REGULATORY POLICY AND THE REVERSE CELLOPHANE FALLACY
Debra J. Aron and
David E. Burnstein
Journal of Competition Law and Economics, 2010, vol. 6, issue 4, 973-994
Abstract:
A proper economic analysis of whether a regulated firm has—or, more accurately, would, in the absence of regulation, have—market power is a significantly different exercise from a typical market power analysis of an unregulated firm. We show that applying the usual tools of market power analysis to firms in regulated industries can lead to predictably erroneous outcomes.
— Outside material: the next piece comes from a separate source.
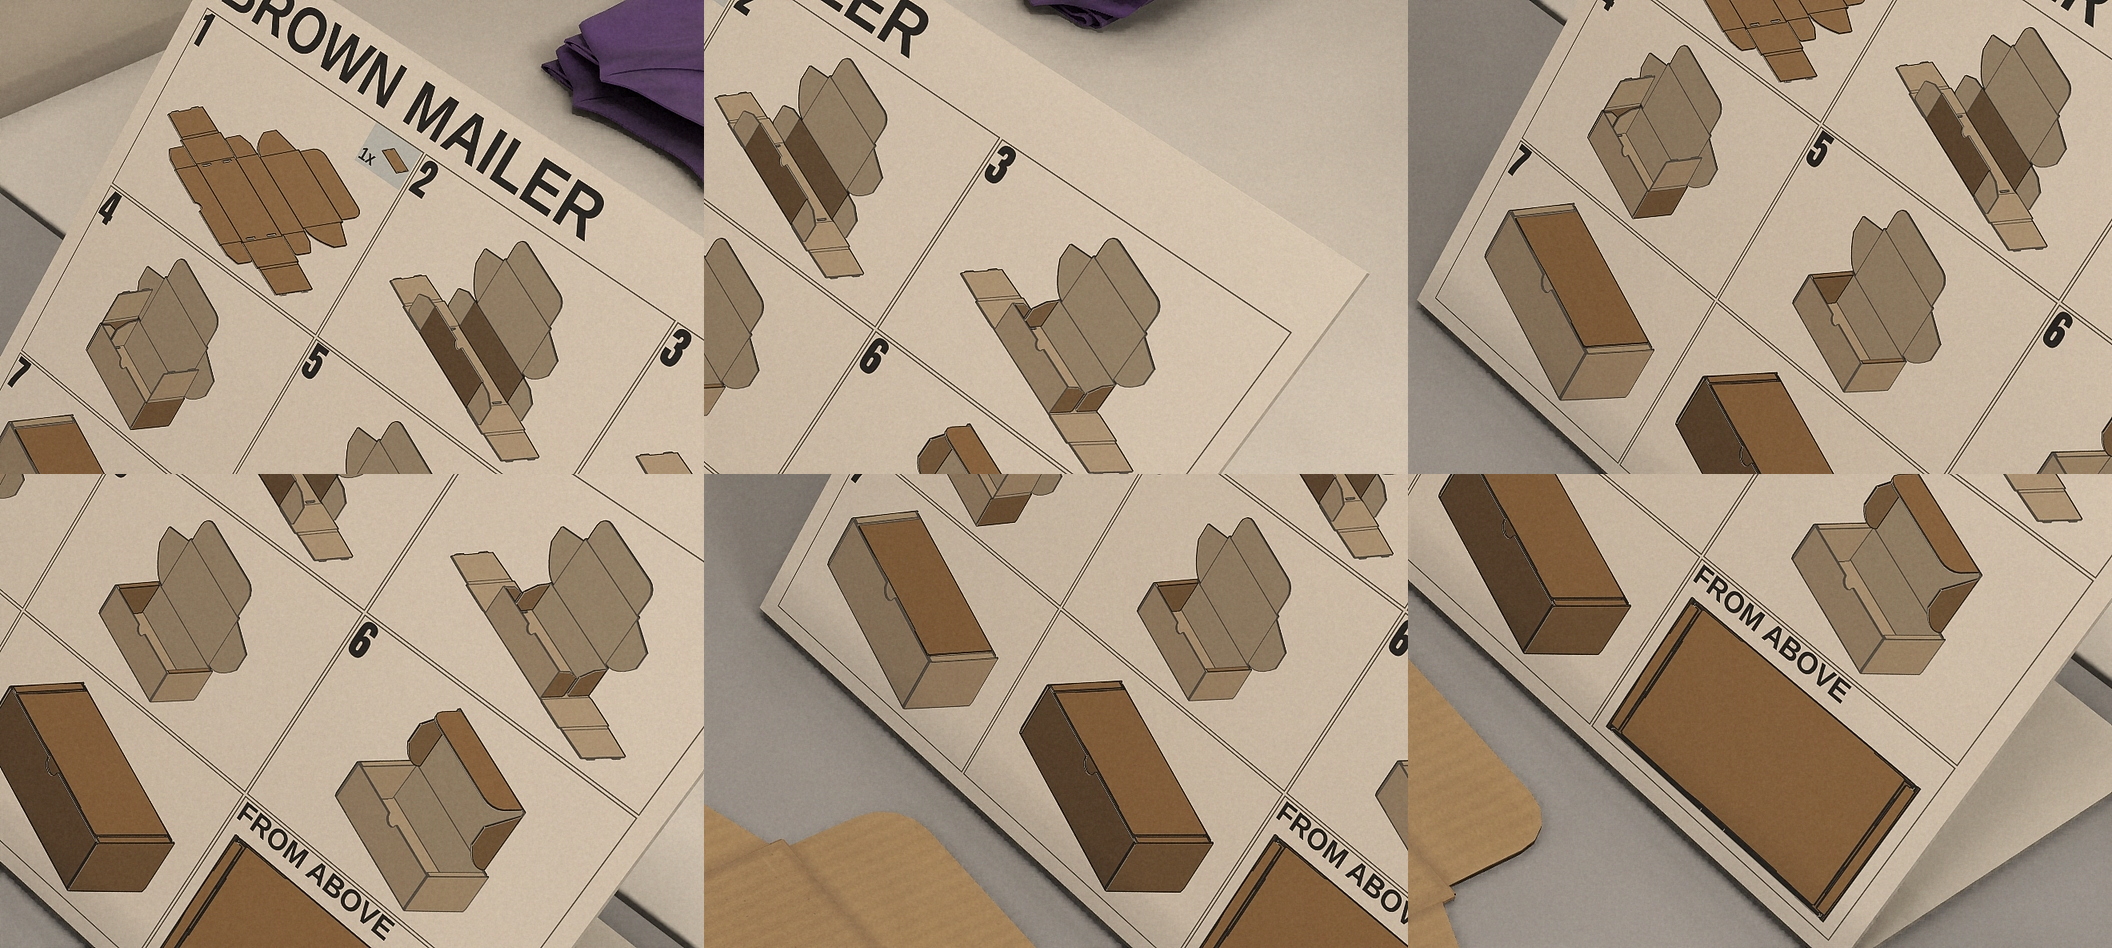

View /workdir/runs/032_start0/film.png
Prices set by regulatory fiat at below-cost levels would cause what we term the “reverse cellophane fallacy.” The uneconomically low prices cause other services to appear to be weaker substitutes than they would be at compensatory prices and therefore lead to improperly narrow market definitions and erroneous inferences of market power. This in turn leads to the self-perpetuation of regulation, in which regulators insist on finding that the incumbent lacks market power before deregulating prices, whereas the artificially restricted prices lead to an erroneous inference of market power. We test this hypothesis empirically by examining a sample of geographic “markets” (incumbent exchange service areas) in a single U.S. state in 2004. Our findings indicate that the relative absence of competition in rural areas should not be interpreted as evidence that the incumbent would be able to exercise market power absent price regulation.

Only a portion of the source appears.